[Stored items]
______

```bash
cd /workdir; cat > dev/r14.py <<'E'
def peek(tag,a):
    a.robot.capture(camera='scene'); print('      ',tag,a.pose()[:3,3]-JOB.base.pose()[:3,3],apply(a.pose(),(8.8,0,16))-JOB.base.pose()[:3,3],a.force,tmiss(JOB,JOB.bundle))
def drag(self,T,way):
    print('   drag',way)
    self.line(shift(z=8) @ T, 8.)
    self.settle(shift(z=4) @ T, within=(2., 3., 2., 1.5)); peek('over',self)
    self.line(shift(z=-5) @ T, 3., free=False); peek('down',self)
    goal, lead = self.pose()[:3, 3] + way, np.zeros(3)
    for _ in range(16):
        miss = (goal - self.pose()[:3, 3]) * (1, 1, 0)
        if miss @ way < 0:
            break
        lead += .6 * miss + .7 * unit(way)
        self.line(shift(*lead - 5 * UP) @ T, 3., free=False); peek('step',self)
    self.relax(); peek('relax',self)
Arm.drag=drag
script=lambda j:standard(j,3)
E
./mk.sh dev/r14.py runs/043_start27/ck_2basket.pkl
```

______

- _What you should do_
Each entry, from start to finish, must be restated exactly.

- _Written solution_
```bash
cd /workdir; cat > dev/r14.py <<'E'
def peek(tag,a):
    a.robot.capture(camera='scene'); print('      ',tag,a.pose()[:3,3]-JOB.base.pose()[:3,3],apply(a.pose(),(8.8,0,16))-JOB.base.pose()[:3,3],a.force,tmiss(JOB,JOB.bundle))
def drag(self,T,way):
    print('   drag',way)
    self.line(shift(z=8) @ T, 8.)
    self.settle(shift(z=4) @ T, within=(2., 3., 2., 1.5)); peek('over',self)
    self.line(shift(z=-5) @ T, 3., free=False); peek('down',self)
    goal, lead = self.pose()[:3, 3] + way, np.zeros(3)
    for _ in range(16):
        miss = (goal - self.pose()[:3, 3]) * (1, 1, 0)
        if miss @ way < 0:
            break
        lead += .6 * miss + .7 * unit(way)
        self.line(shift(*lead - 5 * UP) @ T, 3., free=False); peek('step',self)
    self.relax(); peek('relax',self)
Arm.drag=drag
script=lambda j:standard(j,3)
E
./mk.sh dev/r14.py runs/043_start27/ck_2basket.pkl
```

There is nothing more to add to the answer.